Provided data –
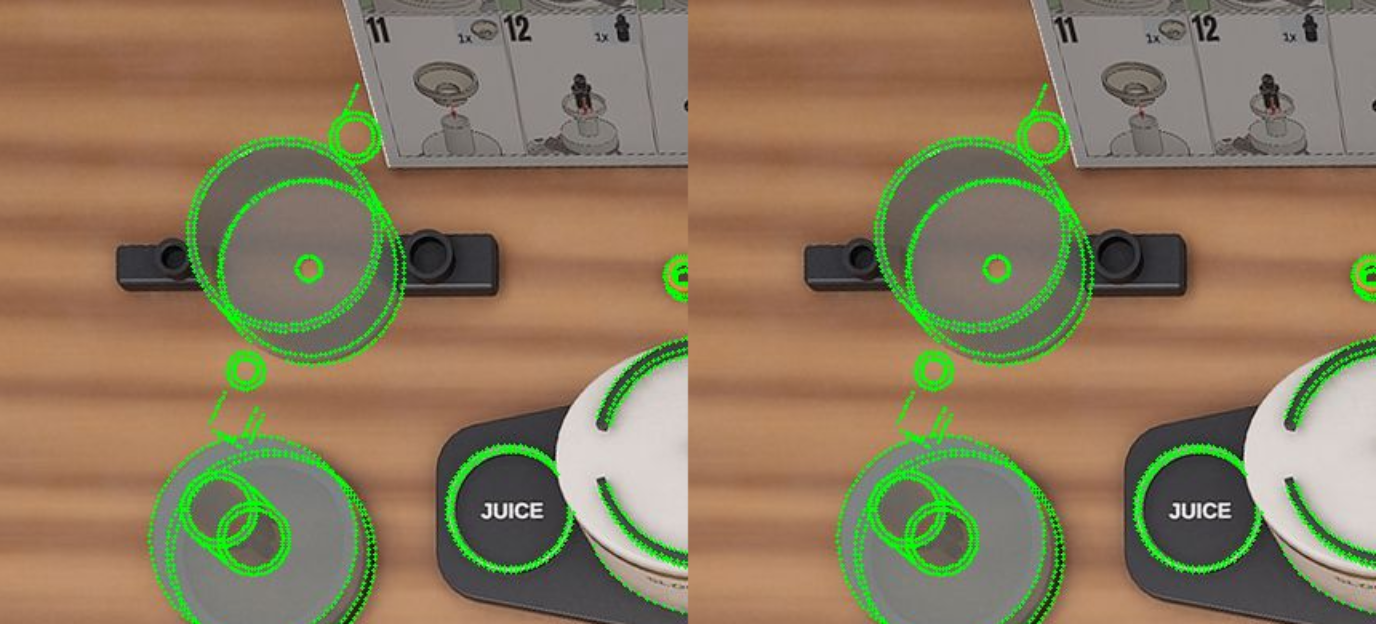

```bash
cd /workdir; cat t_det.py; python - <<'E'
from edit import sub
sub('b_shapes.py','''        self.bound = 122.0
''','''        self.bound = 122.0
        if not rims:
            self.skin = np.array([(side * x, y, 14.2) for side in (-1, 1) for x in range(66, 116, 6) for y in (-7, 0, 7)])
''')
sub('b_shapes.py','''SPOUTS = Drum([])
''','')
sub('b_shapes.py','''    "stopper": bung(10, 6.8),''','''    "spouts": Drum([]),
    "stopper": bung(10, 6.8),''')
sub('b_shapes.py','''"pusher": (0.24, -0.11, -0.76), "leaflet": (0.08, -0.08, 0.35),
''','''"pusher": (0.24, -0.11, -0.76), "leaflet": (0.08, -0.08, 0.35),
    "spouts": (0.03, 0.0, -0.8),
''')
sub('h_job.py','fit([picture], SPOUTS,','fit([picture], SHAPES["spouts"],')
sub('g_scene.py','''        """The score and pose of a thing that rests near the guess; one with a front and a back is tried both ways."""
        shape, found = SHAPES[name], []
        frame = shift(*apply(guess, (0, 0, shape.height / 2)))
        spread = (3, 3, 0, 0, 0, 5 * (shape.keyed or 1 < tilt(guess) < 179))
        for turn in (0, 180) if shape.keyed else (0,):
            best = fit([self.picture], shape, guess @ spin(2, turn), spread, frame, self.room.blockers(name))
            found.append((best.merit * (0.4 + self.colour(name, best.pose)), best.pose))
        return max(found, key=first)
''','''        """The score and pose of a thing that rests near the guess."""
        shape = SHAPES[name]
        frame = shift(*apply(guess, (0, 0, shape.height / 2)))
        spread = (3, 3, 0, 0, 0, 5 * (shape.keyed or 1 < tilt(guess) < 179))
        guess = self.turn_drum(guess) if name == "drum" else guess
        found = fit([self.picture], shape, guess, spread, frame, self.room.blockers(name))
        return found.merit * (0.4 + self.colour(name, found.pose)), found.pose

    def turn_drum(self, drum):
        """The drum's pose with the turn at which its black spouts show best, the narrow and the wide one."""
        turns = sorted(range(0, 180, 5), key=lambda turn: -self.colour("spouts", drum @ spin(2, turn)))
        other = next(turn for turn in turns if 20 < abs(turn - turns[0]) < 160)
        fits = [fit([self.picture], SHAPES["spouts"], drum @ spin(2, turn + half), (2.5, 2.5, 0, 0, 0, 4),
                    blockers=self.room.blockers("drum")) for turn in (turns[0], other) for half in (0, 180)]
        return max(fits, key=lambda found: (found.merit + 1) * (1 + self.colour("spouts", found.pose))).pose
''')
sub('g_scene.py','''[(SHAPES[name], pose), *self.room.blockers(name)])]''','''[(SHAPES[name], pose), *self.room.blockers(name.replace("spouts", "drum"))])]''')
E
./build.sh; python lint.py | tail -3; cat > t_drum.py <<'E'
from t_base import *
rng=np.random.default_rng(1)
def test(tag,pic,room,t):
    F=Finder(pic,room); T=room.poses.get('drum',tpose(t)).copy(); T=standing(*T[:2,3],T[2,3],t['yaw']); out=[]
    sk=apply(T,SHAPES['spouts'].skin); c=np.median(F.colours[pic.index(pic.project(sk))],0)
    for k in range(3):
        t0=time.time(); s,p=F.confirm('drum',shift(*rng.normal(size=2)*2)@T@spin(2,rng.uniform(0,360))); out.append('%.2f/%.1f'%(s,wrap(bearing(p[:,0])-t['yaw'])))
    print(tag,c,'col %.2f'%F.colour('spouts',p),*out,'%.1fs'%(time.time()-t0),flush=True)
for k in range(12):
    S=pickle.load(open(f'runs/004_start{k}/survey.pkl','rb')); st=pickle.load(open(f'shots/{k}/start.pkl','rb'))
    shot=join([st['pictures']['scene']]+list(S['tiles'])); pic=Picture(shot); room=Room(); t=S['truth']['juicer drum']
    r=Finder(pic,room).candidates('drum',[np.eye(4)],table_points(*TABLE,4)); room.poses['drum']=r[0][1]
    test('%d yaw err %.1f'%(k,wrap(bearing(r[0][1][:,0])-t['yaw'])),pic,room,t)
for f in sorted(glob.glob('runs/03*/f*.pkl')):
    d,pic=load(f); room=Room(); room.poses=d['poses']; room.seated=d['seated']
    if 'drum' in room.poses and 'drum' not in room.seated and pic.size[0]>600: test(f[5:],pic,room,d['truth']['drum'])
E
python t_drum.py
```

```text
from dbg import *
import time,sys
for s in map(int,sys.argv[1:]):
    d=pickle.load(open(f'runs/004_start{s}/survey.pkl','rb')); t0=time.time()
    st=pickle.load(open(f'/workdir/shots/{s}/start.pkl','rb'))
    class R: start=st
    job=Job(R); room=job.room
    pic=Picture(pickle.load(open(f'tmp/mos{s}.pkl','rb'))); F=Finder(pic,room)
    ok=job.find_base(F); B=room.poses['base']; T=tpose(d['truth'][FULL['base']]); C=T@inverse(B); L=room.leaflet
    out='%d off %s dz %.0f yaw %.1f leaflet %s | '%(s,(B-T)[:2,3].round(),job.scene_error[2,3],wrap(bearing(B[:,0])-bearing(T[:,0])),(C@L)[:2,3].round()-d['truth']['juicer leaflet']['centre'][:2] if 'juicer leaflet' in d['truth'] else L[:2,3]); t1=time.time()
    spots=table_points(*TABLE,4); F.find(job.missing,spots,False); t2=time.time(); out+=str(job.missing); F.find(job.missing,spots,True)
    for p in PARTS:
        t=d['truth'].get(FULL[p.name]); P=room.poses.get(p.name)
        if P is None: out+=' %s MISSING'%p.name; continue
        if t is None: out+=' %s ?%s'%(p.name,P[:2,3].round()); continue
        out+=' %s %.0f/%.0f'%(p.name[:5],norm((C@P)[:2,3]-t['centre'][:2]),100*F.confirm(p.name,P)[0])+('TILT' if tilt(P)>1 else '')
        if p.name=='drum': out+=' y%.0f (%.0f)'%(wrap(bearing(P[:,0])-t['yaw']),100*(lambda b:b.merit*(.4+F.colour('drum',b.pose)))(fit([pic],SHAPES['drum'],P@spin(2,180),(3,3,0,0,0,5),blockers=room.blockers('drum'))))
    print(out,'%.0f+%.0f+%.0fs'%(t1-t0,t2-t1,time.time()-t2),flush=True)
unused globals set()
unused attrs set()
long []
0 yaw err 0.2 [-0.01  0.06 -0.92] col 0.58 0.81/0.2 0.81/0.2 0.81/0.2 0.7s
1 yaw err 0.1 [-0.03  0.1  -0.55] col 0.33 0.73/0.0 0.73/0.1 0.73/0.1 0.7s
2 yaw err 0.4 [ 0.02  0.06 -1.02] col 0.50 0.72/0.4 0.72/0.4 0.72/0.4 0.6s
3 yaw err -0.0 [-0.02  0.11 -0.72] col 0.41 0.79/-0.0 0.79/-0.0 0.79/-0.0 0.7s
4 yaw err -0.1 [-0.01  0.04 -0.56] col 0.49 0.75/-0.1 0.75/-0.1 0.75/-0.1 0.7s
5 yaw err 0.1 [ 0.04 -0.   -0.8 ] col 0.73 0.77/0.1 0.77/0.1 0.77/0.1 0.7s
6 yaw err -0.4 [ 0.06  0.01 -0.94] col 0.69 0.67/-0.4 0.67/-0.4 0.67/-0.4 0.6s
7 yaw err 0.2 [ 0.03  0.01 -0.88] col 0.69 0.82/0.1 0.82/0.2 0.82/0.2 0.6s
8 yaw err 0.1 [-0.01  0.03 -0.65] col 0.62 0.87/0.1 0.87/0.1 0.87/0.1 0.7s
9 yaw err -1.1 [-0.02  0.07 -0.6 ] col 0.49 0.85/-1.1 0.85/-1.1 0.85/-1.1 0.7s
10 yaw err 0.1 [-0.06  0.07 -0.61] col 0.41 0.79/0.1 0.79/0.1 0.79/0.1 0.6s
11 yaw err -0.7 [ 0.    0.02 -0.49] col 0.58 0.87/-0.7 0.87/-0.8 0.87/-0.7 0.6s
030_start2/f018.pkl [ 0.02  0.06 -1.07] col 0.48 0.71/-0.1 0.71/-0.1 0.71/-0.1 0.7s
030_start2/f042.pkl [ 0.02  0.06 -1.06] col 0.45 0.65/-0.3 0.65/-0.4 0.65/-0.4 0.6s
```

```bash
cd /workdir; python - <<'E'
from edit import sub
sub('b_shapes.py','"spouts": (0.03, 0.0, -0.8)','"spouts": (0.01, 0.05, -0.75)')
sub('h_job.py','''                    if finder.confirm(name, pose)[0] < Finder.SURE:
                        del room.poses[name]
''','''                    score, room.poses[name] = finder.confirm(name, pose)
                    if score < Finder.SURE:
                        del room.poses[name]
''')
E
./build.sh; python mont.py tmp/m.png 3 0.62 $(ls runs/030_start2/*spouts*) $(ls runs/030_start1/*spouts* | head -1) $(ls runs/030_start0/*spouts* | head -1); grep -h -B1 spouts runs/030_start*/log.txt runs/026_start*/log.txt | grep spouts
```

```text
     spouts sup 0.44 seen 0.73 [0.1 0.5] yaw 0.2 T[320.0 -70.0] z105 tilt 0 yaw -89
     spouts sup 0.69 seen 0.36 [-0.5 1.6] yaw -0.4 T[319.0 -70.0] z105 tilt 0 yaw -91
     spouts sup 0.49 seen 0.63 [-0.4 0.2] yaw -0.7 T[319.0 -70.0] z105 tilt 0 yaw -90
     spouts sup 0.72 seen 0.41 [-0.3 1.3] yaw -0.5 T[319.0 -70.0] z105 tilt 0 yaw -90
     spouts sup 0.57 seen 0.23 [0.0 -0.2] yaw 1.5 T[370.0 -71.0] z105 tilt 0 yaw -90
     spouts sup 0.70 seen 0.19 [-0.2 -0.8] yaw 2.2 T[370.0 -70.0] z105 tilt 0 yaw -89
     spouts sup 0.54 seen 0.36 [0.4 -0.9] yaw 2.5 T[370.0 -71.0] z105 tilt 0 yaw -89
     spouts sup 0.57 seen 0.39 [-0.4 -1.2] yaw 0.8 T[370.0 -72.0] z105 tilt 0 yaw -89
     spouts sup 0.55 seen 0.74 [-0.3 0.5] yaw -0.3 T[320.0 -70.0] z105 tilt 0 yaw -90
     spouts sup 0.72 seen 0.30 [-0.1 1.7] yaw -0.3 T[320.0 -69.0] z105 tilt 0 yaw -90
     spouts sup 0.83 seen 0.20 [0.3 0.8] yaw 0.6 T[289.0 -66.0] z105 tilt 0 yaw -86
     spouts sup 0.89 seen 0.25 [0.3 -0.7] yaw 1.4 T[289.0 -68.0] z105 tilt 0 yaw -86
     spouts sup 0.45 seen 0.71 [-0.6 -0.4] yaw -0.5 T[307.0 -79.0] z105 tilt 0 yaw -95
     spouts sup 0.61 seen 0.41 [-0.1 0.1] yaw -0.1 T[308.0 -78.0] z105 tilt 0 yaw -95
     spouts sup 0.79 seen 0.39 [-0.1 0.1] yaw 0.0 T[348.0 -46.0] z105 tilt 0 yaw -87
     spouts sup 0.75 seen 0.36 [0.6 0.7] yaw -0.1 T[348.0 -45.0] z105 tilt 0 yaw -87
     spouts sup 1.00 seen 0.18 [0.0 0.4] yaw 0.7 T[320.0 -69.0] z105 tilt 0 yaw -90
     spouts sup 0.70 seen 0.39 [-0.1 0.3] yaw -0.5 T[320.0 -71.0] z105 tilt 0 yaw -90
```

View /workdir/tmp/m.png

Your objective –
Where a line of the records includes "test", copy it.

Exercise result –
def test(tag,pic,room,t):
    test('%d yaw err %.1f'%(k,wrap(bearing(r[0][1][:,0])-t['yaw'])),pic,room,t)
    if 'drum' in room.poses and 'drum' not in room.seated and pic.size[0]>600: test(f[5:],pic,room,d['truth']['drum'])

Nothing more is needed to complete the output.